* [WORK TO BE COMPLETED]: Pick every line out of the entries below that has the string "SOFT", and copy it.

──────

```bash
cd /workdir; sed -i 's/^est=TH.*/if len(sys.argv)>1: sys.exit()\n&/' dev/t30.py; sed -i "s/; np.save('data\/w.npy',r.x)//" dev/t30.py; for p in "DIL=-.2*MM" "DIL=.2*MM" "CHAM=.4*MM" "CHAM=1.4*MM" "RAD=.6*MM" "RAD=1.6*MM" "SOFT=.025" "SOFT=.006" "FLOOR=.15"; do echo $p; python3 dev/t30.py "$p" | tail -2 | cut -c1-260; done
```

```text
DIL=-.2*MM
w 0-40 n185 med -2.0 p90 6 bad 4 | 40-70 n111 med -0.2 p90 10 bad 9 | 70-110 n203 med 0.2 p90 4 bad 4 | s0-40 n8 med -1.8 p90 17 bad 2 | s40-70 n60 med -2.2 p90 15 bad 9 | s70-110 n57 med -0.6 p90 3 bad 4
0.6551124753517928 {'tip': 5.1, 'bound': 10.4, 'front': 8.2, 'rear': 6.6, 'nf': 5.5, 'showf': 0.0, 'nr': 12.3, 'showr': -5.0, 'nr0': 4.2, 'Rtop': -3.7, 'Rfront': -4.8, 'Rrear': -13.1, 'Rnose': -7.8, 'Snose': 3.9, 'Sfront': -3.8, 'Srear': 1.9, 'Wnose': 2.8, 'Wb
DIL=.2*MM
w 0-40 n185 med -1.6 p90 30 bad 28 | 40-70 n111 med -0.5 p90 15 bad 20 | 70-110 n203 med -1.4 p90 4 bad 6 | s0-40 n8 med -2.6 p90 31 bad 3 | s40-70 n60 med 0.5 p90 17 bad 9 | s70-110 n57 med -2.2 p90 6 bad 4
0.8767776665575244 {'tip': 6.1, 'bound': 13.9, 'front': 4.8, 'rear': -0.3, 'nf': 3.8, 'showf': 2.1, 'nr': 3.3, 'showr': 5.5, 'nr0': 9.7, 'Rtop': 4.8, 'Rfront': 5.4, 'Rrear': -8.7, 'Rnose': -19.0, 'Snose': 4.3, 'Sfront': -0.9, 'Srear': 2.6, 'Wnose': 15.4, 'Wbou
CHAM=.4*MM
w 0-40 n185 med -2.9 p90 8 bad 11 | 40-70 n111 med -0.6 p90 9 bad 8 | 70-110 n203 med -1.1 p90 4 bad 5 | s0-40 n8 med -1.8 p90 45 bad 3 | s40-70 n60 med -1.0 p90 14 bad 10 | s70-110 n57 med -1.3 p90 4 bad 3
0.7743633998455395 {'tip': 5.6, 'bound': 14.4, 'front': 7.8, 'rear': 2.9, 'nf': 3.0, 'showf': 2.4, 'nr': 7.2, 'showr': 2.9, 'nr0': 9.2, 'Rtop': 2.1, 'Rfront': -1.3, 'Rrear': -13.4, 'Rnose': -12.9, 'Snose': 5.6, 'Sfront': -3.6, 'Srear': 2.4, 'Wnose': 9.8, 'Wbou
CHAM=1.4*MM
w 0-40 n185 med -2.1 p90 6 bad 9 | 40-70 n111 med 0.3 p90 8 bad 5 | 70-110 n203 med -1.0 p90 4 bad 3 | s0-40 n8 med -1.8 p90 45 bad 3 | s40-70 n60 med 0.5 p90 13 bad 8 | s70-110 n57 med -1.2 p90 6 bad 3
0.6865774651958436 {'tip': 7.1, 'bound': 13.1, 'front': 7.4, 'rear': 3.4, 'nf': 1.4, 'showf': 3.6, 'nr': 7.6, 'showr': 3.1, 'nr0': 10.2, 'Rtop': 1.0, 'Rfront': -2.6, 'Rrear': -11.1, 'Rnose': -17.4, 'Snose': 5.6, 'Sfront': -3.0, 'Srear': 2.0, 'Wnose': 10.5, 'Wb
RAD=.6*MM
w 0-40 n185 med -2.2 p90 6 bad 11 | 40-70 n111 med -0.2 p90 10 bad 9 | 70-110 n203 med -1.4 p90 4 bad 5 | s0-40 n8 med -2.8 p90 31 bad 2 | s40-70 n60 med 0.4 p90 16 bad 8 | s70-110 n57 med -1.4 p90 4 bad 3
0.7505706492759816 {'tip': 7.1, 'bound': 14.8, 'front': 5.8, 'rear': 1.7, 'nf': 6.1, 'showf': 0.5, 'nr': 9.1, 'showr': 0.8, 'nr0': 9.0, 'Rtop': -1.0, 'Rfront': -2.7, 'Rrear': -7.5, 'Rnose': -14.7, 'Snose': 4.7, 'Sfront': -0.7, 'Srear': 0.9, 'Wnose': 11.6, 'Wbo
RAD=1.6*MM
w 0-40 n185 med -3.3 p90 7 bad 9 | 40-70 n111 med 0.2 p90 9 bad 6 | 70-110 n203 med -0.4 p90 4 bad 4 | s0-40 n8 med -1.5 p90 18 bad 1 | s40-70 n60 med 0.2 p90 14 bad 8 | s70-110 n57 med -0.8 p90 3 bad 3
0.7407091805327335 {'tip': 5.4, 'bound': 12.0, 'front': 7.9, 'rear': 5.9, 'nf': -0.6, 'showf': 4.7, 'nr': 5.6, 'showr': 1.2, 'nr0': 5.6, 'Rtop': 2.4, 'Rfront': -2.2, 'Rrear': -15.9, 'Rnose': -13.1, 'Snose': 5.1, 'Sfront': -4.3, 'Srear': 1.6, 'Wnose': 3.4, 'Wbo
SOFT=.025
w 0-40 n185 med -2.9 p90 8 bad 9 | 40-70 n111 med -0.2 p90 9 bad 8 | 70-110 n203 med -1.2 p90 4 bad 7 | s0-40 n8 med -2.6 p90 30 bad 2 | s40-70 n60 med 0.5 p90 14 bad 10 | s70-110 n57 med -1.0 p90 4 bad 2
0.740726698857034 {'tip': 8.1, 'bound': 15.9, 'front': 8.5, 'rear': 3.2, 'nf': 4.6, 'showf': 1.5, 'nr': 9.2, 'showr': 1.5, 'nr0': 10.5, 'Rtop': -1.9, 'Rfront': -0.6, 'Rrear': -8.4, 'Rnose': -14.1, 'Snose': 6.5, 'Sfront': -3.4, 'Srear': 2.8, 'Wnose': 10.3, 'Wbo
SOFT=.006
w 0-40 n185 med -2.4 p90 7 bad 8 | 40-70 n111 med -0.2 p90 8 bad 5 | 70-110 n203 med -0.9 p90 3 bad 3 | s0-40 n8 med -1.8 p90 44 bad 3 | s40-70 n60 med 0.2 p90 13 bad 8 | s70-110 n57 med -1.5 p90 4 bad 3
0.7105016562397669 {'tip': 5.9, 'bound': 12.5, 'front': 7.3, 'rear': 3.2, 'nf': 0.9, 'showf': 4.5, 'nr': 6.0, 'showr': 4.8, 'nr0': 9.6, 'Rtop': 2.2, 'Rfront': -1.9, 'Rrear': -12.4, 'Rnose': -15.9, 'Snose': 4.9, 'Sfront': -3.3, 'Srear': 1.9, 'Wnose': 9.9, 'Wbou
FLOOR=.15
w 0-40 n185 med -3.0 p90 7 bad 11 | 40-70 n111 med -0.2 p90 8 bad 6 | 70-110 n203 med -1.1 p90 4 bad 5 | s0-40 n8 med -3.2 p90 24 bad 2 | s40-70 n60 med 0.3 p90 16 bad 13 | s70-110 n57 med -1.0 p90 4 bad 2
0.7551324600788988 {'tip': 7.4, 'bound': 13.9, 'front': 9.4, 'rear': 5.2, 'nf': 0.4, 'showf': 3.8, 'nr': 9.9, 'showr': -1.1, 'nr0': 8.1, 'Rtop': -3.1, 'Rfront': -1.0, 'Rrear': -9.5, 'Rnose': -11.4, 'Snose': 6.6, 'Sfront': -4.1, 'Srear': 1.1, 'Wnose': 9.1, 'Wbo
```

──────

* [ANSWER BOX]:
cd /workdir; sed -i 's/^est=TH.*/if len(sys.argv)>1: sys.exit()\n&/' dev/t30.py; sed -i "s/; np.save('data\/w.npy',r.x)//" dev/t30.py; for p in "DIL=-.2*MM" "DIL=.2*MM" "CHAM=.4*MM" "CHAM=1.4*MM" "RAD=.6*MM" "RAD=1.6*MM" "SOFT=.025" "SOFT=.006" "FLOOR=.15"; do echo $p; python3 dev/t30.py "$p" | tail -2 | cut -c1-260; done
SOFT=.025
SOFT=.006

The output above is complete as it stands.